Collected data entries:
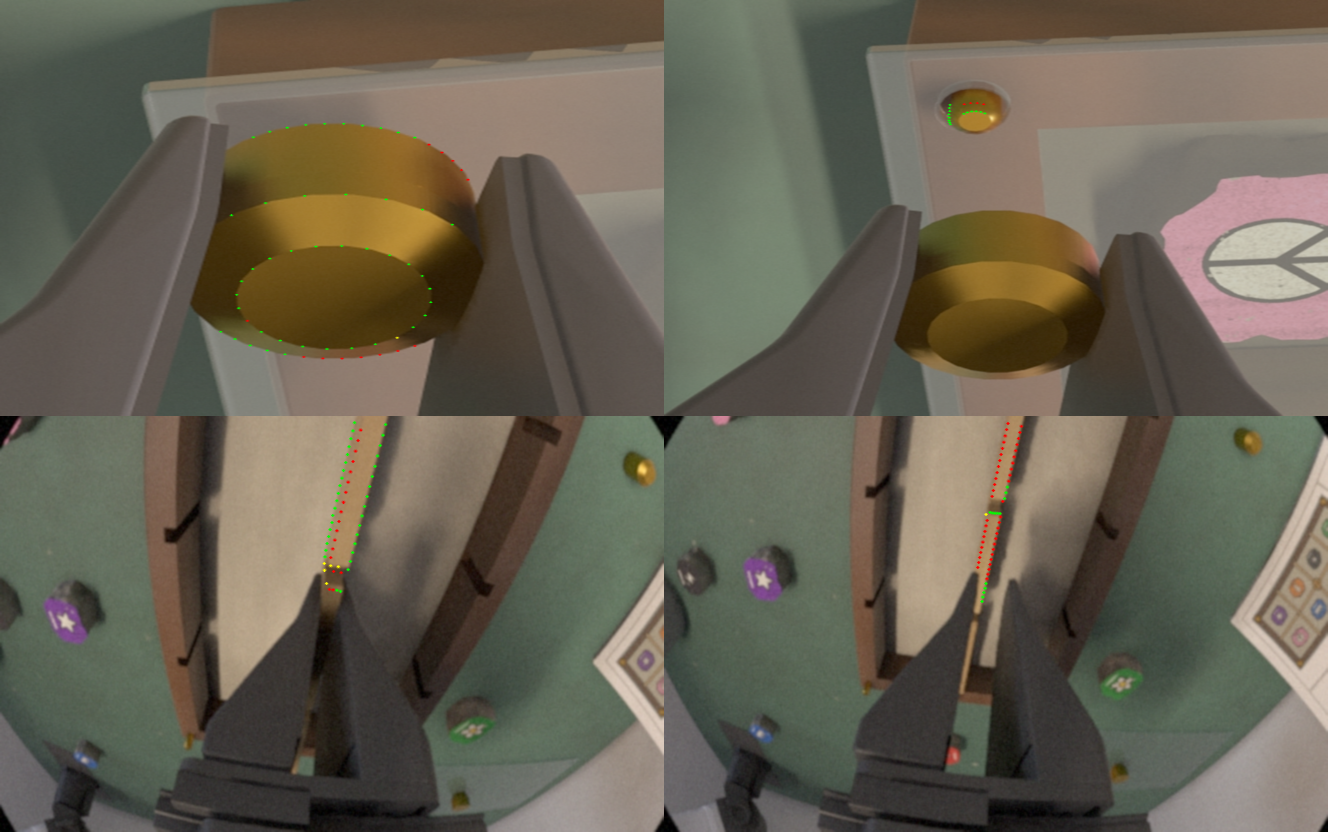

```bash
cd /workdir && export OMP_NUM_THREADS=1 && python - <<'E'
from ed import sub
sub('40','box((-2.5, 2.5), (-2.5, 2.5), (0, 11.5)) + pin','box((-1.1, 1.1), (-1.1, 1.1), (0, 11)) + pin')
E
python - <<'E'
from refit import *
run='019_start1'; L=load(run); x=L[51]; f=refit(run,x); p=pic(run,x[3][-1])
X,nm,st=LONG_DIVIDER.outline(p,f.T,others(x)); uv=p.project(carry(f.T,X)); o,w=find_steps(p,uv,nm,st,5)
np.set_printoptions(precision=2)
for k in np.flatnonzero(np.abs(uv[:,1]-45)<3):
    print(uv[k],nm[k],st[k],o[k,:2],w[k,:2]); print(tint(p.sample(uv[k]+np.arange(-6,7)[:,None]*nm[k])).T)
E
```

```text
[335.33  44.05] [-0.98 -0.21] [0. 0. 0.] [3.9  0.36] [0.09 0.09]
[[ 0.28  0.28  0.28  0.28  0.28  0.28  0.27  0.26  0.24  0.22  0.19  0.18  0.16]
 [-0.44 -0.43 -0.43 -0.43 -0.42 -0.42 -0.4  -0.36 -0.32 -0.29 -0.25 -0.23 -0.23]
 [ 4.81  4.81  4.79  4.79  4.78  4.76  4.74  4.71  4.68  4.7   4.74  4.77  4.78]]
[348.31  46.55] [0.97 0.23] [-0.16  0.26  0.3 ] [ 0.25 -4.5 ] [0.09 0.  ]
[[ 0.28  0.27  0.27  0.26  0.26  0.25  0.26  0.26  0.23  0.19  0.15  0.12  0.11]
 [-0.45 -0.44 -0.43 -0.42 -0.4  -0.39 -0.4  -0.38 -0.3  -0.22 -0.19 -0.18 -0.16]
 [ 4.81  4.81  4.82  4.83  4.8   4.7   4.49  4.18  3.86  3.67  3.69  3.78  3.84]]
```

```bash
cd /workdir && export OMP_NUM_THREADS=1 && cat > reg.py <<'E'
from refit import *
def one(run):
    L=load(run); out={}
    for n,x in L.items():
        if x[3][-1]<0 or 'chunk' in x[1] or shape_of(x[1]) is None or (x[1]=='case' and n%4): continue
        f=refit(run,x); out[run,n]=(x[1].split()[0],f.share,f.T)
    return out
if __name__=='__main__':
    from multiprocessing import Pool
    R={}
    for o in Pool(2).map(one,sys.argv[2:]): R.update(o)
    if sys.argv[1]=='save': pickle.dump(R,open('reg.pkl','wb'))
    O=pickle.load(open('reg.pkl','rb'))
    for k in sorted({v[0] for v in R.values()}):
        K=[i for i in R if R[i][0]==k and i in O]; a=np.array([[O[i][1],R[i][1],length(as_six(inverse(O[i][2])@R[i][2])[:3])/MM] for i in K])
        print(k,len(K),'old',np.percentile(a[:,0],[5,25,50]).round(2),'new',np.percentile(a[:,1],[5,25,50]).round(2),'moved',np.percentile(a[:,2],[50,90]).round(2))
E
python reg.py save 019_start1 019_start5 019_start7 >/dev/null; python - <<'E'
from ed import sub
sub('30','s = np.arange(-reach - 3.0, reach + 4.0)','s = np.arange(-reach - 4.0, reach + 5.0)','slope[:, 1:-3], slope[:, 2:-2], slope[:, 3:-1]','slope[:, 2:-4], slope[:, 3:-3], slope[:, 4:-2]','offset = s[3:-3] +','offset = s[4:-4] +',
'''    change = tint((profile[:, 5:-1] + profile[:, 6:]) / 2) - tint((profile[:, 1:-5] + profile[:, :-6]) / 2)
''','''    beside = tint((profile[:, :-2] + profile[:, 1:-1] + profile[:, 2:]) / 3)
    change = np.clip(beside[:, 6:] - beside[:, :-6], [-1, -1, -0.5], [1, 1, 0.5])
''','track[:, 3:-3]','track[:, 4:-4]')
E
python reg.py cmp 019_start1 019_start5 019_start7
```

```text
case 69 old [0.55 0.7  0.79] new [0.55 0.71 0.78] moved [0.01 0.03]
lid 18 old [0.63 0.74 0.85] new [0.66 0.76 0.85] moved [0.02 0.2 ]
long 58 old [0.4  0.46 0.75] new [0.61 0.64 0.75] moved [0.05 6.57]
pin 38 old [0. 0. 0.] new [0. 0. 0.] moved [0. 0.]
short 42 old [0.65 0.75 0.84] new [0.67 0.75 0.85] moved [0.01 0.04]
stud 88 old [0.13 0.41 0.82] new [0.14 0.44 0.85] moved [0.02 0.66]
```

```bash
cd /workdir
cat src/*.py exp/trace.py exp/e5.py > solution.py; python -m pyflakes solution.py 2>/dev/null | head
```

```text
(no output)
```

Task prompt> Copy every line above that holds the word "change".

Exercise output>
'''    change = tint((profile[:, 5:-1] + profile[:, 6:]) / 2) - tint((profile[:, 1:-5] + profile[:, :-6]) / 2)
    change = np.clip(beside[:, 6:] - beside[:, :-6], [-1, -1, -0.5], [1, 1, 0.5])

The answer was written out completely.